Outlook Improving for Small-Business Lending Fund

Legislation to create a $30 billion fund to boost small-business lending is likely to pass the House this week and Senate leaders could consider it as early as next week.

At a Senate Small Business Committee roundtable Tuesday bankers praised the program but also said low demand and a tense examination environment are to blame for the decline in lending.

"It will be a great opportunity to provide capital to community banks," said W.A. (Bill) Loving, executive vice president and chief executive of Pendleton Community Bank. "It would be a good program because once demand does increase, there will be a need for additional capital."

The House Financial Services Committee passed the bill May 19 to create a $30 billion small-business lending fund to provide capital to community banks with incentives to spur small-business lending. The bill has faced opposition from lawmakers, particularly Republicans, who have tried to categorize it as a repeat of the Troubled Asset Relief Program.

Regulators and bankers acknowledged Tuesday that the lending shortfall is more than just a lack of capital. While bankers said regulators are making the problem worse by asking banks to raise more capital, the agencies defended their moves as necessary to protect the safety and soundness of the system.

"We don't have regulators arbitrarily raising capital on banks," said Tim Long, senior deputy comptroller and chief national bank examiner for the Office of Comptroller of the Currency.

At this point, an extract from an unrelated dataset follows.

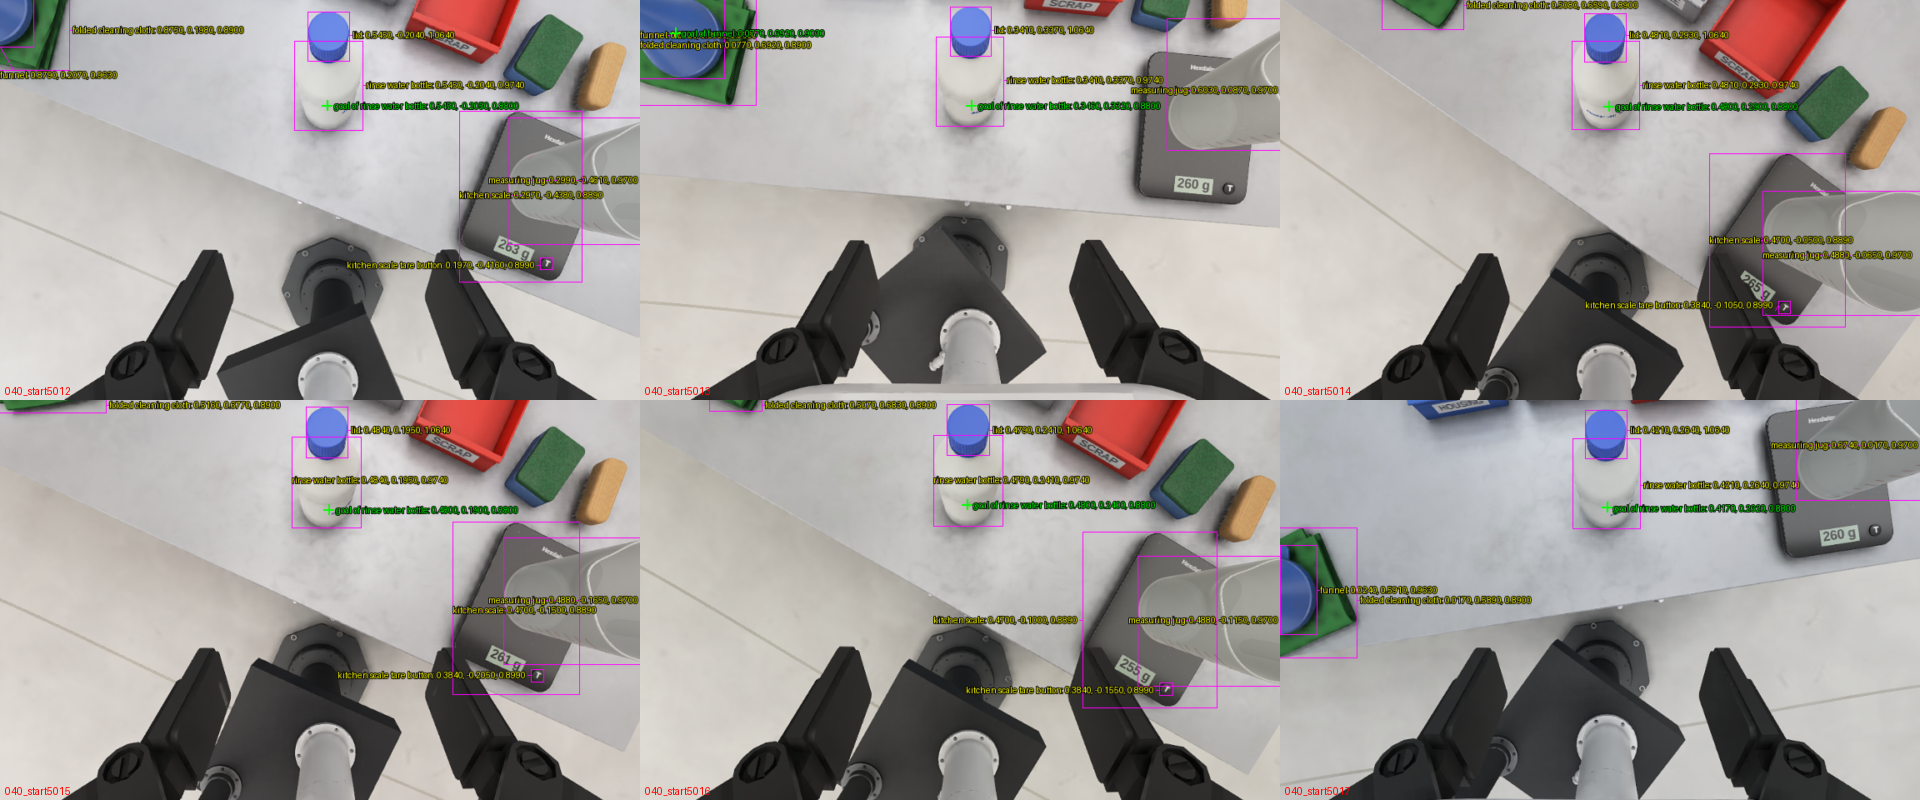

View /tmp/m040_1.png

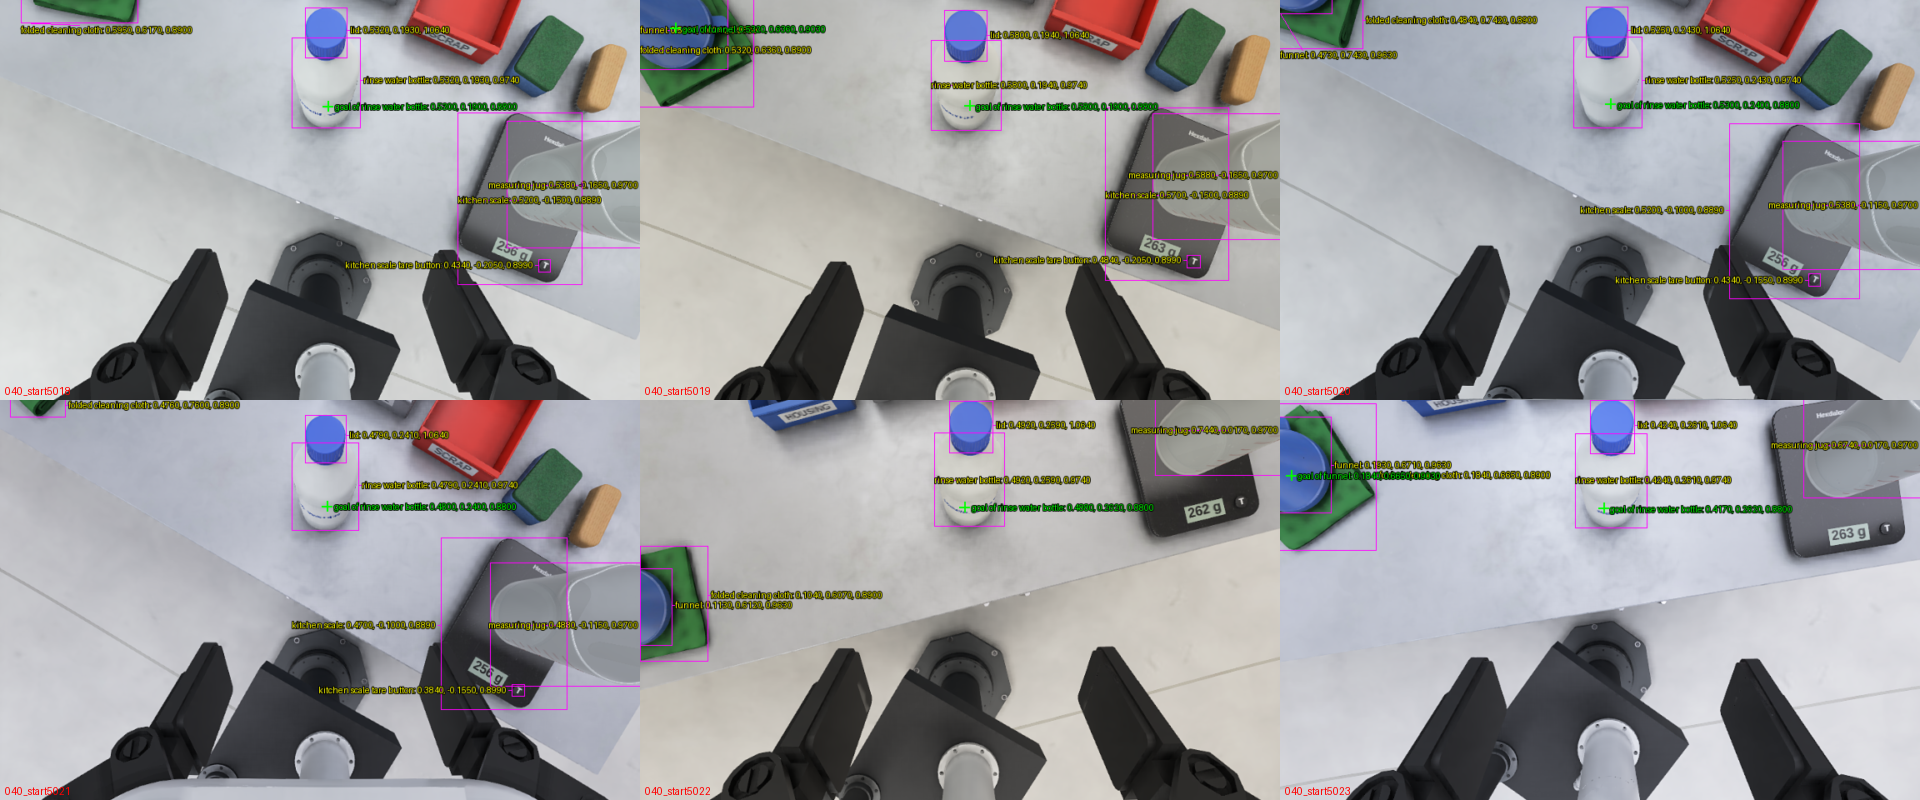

Steve Fritts, associate director of risk management policy and examination oversight for the Federal Deposit Insurance Corp., said higher capital requirements reflected the economy. "Capital is a business necessity," he said. "It is not a regulatory construct that we make up. Except in those few cases where bankers are in denial, most are not, the great majority are not, the great majority are reasonably healthy and weathered some hard economic times reasonably well."

But Small Business Committee Chairman Mary Landrieu called for the finger-pointing to end. Lenders "say it is the regulator that is being unnecessarily strict," Landrieu said. "The regulators, of course, say the borrowers are not creditworthy and the banks are using the regulators as a convenient excuse for not making loans. … It is this back-and-forth blame game that small businesses are tired of hearing."